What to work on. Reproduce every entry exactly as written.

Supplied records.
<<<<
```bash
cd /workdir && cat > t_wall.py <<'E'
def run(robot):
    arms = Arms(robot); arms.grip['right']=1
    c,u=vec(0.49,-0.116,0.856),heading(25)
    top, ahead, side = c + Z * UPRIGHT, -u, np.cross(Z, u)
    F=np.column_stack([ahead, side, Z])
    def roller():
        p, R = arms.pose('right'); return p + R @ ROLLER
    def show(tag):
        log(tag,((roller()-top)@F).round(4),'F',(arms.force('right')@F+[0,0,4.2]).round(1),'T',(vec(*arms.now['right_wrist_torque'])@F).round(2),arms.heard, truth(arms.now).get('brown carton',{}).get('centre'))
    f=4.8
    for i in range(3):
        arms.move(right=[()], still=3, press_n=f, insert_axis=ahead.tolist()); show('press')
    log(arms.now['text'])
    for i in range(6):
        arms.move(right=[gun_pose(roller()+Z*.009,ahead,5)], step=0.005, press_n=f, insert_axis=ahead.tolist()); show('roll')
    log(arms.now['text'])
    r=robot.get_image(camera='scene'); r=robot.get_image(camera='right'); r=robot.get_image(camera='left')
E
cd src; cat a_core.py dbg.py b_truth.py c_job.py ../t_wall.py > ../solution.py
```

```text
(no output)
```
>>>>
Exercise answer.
```bash
cd /workdir && cat > t_wall.py <<'E'
def run(robot):
    arms = Arms(robot); arms.grip['right']=1
    c,u=vec(0.49,-0.116,0.856),heading(25)
    top, ahead, side = c + Z * UPRIGHT, -u, np.cross(Z, u)
    F=np.column_stack([ahead, side, Z])
    def roller():
        p, R = arms.pose('right'); return p + R @ ROLLER
    def show(tag):
        log(tag,((roller()-top)@F).round(4),'F',(arms.force('right')@F+[0,0,4.2]).round(1),'T',(vec(*arms.now['right_wrist_torque'])@F).round(2),arms.heard, truth(arms.now).get('brown carton',{}).get('centre'))
    f=4.8
    for i in range(3):
        arms.move(right=[()], still=3, press_n=f, insert_axis=ahead.tolist()); show('press')
    log(arms.now['text'])
    for i in range(6):
        arms.move(right=[gun_pose(roller()+Z*.009,ahead,5)], step=0.005, press_n=f, insert_axis=ahead.tolist()); show('roll')
    log(arms.now['text'])
    r=robot.get_image(camera='scene'); r=robot.get_image(camera='right'); r=robot.get_image(camera='left')
E
cd src; cat a_core.py dbg.py b_truth.py c_job.py ../t_wall.py > ../solution.py
```

```text
(no output)
```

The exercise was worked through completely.